3742. Maximum Path Score in a Grid

Time: O(m*n*k)

Space: O(m*n*k)

Intuition

You can only move right or down, so every path has a fixed length. The twist is a budget k: passing through a positive cell costs 1. Recurse backwards from (m-1,n-1) — state (i,j,k) = max score from here to the destination with k budget left.
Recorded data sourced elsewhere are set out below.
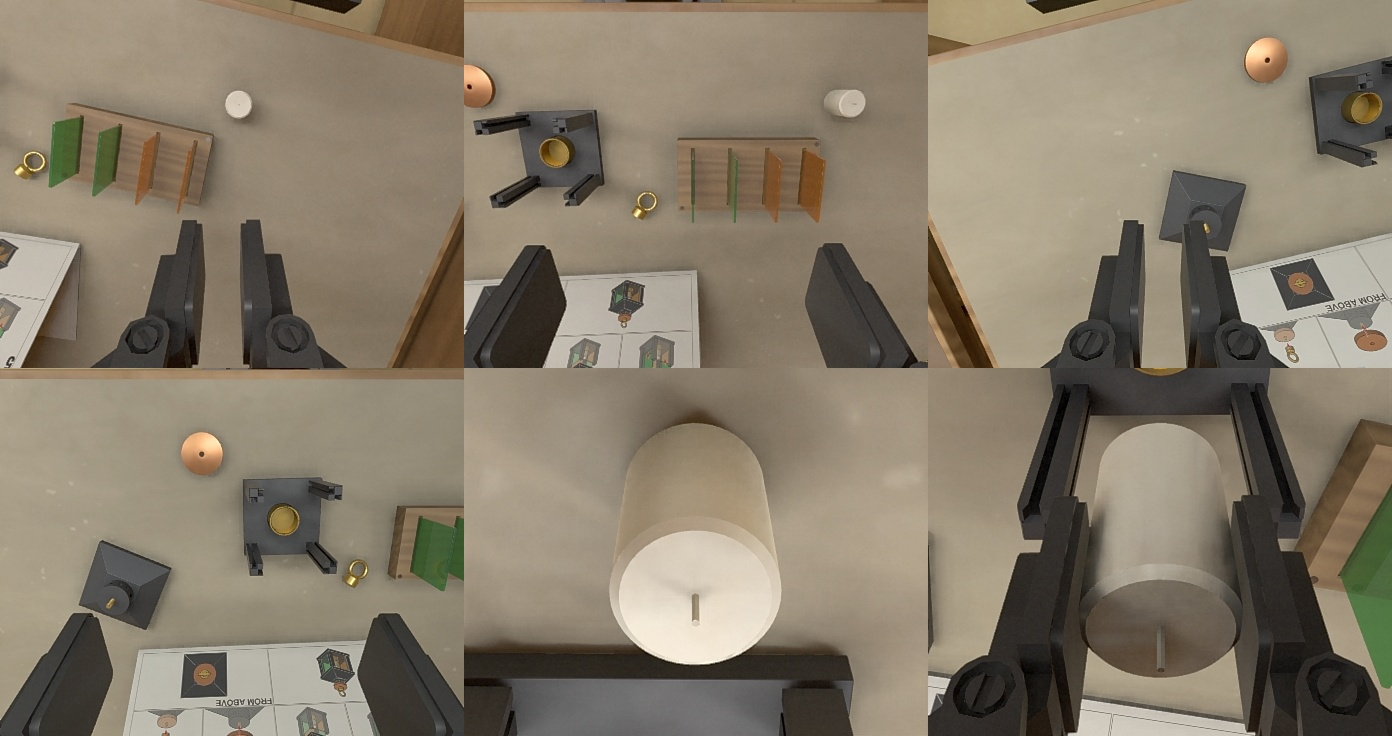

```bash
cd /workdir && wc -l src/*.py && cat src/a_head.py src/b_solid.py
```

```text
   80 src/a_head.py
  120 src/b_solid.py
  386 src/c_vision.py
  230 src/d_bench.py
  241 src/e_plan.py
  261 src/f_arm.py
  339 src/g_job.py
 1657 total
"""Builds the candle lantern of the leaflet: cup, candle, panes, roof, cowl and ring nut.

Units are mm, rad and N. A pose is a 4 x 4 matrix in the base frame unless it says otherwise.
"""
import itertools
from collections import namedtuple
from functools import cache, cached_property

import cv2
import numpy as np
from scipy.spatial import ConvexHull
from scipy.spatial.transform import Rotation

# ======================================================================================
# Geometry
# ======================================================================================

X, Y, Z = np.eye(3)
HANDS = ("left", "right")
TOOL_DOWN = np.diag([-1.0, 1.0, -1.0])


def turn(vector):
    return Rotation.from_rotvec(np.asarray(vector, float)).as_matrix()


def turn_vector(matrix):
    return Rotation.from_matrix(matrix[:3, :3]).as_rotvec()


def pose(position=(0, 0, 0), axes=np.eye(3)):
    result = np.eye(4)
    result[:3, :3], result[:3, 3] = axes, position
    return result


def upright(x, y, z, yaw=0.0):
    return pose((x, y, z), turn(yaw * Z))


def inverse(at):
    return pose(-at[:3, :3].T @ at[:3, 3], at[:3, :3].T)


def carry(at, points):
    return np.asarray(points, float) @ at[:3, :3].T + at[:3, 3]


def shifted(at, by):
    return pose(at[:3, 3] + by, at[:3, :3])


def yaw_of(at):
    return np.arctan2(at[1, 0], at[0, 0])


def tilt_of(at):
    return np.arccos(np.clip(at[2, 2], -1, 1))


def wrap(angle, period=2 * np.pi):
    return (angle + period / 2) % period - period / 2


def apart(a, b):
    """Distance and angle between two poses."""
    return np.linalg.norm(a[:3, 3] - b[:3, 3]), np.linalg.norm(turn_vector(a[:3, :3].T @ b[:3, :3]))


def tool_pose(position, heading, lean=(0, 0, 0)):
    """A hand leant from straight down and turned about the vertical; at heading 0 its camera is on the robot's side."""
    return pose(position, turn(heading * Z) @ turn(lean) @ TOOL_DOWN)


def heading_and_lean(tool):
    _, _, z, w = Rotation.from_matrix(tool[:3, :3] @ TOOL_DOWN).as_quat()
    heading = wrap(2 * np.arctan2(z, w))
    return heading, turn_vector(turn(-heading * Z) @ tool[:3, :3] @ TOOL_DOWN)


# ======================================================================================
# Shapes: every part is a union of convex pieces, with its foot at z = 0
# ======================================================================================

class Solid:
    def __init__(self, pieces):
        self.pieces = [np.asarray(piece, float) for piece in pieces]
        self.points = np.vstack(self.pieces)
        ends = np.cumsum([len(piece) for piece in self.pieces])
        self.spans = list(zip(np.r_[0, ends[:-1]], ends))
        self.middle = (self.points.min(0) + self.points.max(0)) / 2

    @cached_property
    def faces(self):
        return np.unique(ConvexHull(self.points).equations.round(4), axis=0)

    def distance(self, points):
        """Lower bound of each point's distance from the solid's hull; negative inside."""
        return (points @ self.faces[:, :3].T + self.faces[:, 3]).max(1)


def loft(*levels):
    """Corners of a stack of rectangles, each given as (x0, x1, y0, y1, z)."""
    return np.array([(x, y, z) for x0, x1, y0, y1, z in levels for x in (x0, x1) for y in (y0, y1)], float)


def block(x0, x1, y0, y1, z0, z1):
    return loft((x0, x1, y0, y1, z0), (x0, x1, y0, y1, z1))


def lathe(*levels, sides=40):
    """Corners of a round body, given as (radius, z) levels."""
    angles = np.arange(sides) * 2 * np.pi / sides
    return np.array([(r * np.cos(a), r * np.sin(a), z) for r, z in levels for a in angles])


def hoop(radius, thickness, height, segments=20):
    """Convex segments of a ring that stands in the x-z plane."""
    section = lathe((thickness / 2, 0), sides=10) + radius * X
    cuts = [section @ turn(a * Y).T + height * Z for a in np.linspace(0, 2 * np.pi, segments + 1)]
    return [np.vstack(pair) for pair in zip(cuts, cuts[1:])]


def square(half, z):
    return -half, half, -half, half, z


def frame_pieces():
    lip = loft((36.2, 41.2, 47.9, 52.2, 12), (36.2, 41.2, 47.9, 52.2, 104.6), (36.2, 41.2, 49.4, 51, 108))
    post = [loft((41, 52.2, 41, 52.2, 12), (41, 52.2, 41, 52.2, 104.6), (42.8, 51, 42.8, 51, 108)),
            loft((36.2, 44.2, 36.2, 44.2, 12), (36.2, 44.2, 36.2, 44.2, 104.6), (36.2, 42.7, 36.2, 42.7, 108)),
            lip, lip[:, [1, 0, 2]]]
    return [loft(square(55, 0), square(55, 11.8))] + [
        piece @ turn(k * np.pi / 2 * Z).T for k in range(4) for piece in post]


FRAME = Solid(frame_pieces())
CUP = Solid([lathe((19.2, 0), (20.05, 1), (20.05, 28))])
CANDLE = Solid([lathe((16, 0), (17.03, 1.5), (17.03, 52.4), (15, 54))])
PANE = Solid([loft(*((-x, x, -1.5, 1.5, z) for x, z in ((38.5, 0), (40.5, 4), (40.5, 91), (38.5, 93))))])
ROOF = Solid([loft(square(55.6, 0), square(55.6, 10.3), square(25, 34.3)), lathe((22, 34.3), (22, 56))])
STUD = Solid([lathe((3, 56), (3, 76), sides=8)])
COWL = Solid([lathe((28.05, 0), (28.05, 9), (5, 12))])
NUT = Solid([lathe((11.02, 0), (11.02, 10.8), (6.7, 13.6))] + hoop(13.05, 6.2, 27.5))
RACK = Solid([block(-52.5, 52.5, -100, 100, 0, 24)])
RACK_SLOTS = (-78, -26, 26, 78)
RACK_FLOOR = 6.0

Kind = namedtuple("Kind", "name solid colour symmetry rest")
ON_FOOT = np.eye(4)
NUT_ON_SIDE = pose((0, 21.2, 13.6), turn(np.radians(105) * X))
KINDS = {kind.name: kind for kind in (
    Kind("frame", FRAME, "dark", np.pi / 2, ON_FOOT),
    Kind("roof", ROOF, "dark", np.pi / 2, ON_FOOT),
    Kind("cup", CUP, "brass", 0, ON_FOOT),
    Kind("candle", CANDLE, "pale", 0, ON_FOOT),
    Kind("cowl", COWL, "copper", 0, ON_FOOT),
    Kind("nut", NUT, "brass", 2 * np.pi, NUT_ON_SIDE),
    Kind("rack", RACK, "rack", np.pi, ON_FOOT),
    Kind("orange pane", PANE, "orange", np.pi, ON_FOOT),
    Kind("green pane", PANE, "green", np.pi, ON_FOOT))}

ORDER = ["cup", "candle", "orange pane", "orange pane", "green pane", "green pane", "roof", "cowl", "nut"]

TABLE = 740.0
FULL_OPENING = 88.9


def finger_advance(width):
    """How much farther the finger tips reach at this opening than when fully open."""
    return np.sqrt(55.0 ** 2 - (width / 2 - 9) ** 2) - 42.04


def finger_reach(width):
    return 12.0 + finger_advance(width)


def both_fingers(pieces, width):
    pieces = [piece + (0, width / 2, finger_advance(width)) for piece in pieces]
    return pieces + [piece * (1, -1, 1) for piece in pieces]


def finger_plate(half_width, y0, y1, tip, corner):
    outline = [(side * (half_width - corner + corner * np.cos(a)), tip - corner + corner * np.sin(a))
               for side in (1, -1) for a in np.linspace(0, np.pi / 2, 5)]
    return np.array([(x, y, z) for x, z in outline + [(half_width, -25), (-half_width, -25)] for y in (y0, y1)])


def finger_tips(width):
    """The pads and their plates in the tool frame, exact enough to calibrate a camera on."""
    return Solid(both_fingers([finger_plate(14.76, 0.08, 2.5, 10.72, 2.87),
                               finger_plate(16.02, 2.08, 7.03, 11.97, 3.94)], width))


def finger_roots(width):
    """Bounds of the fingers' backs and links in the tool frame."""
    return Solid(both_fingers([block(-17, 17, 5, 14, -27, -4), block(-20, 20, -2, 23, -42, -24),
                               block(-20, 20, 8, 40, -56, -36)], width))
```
Each cell adds its value and delegates to the best predecessor.

Algorithm

1Recurse from (m-1, n-1) back to (0, 0), moving only up or left.
2Base case: (0, 0) returns 0.
3Out-of-bounds or k < 0: return -∞ (impossible path sentinel).
4If grid[i][j] > 0, decrement budget: nk = k - 1.
5Result = grid[i][j] + max(Dfs(i-1, j, nk), Dfs(i, j-1, nk)).
6Memoize in f[i][j][k]. If final answer < 0, return -1.

Example Walkthrough

Input: grid = [[-1, 2], [3, -4]], k = 1

1.At (1,1): grid=-4, not positive, budget unchanged.
2.Dfs(0,1,k): grid=2 positive → nk=k-1. Only predecessor (0,0)=0. Score=2.
3.Dfs(1,0,k): grid=3 positive → nk=k-1. Only predecessor (0,0)=0. Score=3.
4.At (1,1): -4 + max(2, 3) = -1.

Output: -1

Common Pitfalls

•Sentinel must be -(1<<30), not -1 — it must survive Math.Max without polluting valid negative scores.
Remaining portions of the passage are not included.